Since then, I’ve thought a lot about what is worth fighting for,
about what freedom and independence mean to me, about how powerless
most of us feel to live our lives and our convictions fully. I know
that many of the luxuries I take for granted are predicated on
economic injustice and the plundering of non-renewable
resources–and the changes I manage to make in my way of life are
minuscule and incremental.

If you throw a frog into boiling water, it’ll jump out, I’ve
heard, but if you put it in tepid water and heat the water
gradually, the frog will boil to death. The analogy is obvious, but
none of us seems to know where the fulcrum for change is, so we
just lie back, enveloped by that soothing warmth.

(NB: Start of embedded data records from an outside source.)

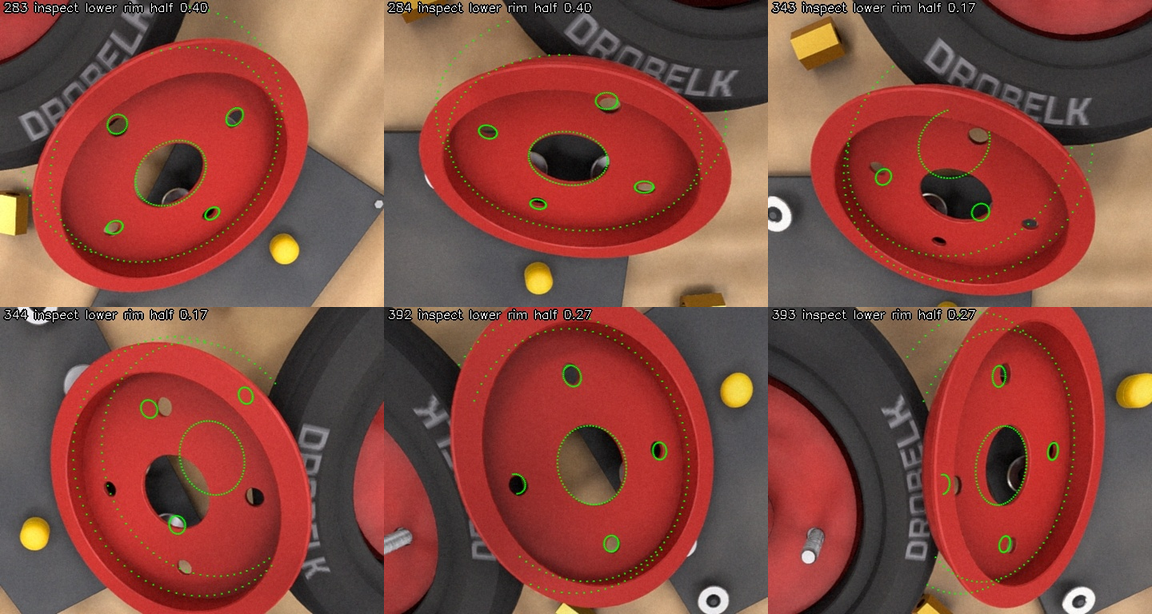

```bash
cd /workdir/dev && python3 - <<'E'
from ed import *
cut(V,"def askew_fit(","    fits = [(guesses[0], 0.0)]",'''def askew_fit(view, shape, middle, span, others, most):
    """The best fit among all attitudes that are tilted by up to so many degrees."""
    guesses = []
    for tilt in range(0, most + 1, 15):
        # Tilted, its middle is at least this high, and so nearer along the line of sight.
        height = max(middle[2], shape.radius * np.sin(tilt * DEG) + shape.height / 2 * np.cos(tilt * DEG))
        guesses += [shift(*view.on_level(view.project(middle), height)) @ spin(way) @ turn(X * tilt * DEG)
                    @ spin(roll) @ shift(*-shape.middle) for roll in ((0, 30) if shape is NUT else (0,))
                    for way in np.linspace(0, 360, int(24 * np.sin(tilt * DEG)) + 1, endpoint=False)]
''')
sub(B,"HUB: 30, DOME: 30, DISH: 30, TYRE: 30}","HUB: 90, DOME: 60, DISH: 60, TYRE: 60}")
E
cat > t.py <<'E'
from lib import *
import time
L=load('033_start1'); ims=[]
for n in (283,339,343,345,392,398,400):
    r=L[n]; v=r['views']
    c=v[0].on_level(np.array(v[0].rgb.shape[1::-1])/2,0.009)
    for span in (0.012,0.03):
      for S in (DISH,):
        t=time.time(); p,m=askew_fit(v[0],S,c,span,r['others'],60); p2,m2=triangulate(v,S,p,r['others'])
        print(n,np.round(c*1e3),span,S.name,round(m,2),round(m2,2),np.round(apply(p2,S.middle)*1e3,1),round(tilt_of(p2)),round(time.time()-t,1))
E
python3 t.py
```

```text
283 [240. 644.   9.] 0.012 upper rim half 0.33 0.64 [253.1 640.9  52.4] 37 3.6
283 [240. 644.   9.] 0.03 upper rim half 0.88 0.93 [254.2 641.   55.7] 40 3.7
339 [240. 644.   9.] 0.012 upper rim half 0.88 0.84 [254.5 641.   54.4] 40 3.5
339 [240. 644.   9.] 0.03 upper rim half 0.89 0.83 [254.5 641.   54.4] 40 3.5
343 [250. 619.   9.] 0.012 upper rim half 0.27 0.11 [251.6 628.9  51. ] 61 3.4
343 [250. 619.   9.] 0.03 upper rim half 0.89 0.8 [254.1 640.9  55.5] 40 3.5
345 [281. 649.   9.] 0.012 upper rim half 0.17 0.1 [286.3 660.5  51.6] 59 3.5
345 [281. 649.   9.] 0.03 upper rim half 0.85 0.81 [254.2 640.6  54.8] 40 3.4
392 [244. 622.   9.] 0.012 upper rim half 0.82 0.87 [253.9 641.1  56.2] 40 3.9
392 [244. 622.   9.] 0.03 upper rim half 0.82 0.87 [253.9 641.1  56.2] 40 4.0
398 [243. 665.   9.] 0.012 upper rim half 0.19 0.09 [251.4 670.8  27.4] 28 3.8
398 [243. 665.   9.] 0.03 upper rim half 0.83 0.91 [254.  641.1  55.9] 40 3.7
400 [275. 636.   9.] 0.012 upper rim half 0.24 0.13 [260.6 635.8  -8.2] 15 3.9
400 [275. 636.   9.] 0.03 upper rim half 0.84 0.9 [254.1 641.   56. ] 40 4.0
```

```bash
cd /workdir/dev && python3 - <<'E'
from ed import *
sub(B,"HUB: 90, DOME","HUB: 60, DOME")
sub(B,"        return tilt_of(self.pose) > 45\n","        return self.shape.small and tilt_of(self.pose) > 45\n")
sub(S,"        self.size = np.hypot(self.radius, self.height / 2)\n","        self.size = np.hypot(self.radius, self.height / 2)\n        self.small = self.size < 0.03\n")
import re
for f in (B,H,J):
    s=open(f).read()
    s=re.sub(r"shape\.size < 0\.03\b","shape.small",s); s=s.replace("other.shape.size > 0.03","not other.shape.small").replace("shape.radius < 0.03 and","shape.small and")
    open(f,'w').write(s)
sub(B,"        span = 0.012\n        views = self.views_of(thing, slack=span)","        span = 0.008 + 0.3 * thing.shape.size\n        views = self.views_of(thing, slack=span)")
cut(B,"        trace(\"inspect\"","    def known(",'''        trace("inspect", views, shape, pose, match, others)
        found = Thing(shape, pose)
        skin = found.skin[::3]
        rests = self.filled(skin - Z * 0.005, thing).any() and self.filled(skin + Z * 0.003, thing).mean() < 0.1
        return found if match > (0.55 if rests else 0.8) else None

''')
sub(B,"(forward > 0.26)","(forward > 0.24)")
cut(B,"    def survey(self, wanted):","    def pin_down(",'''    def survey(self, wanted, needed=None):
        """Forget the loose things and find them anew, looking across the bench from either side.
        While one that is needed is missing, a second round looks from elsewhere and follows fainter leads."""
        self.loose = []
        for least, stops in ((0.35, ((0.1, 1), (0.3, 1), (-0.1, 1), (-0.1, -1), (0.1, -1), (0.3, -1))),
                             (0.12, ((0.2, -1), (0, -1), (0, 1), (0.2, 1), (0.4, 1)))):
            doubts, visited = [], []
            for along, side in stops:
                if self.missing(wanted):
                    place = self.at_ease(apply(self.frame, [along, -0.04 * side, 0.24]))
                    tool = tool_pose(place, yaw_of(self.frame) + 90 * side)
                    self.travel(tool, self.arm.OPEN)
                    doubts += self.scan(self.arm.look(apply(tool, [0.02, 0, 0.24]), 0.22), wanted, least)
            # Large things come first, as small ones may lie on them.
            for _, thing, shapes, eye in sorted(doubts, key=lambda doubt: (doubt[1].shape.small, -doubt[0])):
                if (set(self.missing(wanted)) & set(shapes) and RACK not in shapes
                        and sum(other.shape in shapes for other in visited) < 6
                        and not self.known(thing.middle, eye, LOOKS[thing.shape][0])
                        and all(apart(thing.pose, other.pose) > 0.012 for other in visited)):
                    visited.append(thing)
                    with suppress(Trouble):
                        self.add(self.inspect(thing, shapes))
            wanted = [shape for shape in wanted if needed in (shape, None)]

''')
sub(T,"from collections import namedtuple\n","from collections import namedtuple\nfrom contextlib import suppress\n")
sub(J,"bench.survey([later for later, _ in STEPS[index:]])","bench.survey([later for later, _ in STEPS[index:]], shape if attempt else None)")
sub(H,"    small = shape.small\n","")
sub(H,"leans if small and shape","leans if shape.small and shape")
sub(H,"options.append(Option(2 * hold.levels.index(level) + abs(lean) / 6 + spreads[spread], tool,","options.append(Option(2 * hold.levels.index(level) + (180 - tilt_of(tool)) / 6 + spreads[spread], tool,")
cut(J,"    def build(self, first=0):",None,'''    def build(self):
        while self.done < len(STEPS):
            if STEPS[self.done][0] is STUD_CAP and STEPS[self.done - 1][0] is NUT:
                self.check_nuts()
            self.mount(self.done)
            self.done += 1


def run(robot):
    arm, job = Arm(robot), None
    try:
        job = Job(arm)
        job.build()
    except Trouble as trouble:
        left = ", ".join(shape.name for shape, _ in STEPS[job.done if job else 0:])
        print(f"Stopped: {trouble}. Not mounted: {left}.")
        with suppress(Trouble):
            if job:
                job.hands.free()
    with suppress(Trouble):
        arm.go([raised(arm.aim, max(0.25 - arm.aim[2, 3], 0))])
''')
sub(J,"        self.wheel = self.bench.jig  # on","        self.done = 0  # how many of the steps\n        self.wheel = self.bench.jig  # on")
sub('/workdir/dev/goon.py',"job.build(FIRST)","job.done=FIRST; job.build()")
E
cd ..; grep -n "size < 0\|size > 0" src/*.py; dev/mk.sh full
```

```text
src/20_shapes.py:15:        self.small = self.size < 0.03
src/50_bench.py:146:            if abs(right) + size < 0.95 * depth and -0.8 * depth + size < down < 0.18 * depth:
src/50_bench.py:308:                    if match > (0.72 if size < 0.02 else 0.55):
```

Marcela, who is Chilean, reminded me that September 11 was also
the date when Chile’s longtime democracy was overthrown by a
military coup orchestrated in part by the CIA. The year was 1973.
The coup was followed by waves of terror, by curfews, greatly
restricted freedom of expression, and the death or disappearance of
3,000 people. According to Marcela, the dictatorship’s grip was
cemented by government policy that effectively stupefied the
population: an edict forbidding groups from gathering coupled with
a steady diet of televised sports and entertainment in lieu of
public discourse.

The dictators’ ban on groups made perfect sense. As Margaret
Mead said, ‘Never doubt that a small group of thoughtful, committed
citizens can change the world; indeed it’s the only thing that ever
has.’

What became apparent to those of us who gathered last week was
that we had no answers–nor, for that matter, did we even have clear
questions. But there was a strong and shared longing to awaken. As
one participant said, ‘I know I have a warrior in me and she wants
to become active.’ So what do you do when you don’t know what to
do? Here are some things my friends are doing: creating a
bibliography of novels and memoirs about the Middle East;
volunteering in a soup kitchen; joining the local volunteer fire
department; studying the history and culture of Afghanistan;
donating money; fasting and praying.

As I write this, the fast of Ramadan is about to begin–an
occasion for all of us to reflect. Virginia Coyle, who has led
vision fasts for hundreds of people, says the purpose of fasting,
across religions and through time, is to remove the familiar and
disrupt our habits so that our attention is freed for deeper
questions: What is our common good? Who will stand up? What do I
really care about? What am I here to do?

We need to be asking ourselves these questions. We need to
encourage each other. And we need to exercise our freedom to gather
in small groups–so we don’t take that freedom for granted.

Ten years ago Utne Reader launched the Neighborhood Salon
Association, which, at its peak, helped 20,000 people talk to each
other in their living rooms. I’d like to propose that we relaunch
the conversation–with an intention for action. But let’s keep it
simple. We might invite a few friends; light a candle; pass around
something beautiful as a talking object; and, after asking for
clarity and wisdom, talk. Then let’s keep talking (and add in
singing and dancing).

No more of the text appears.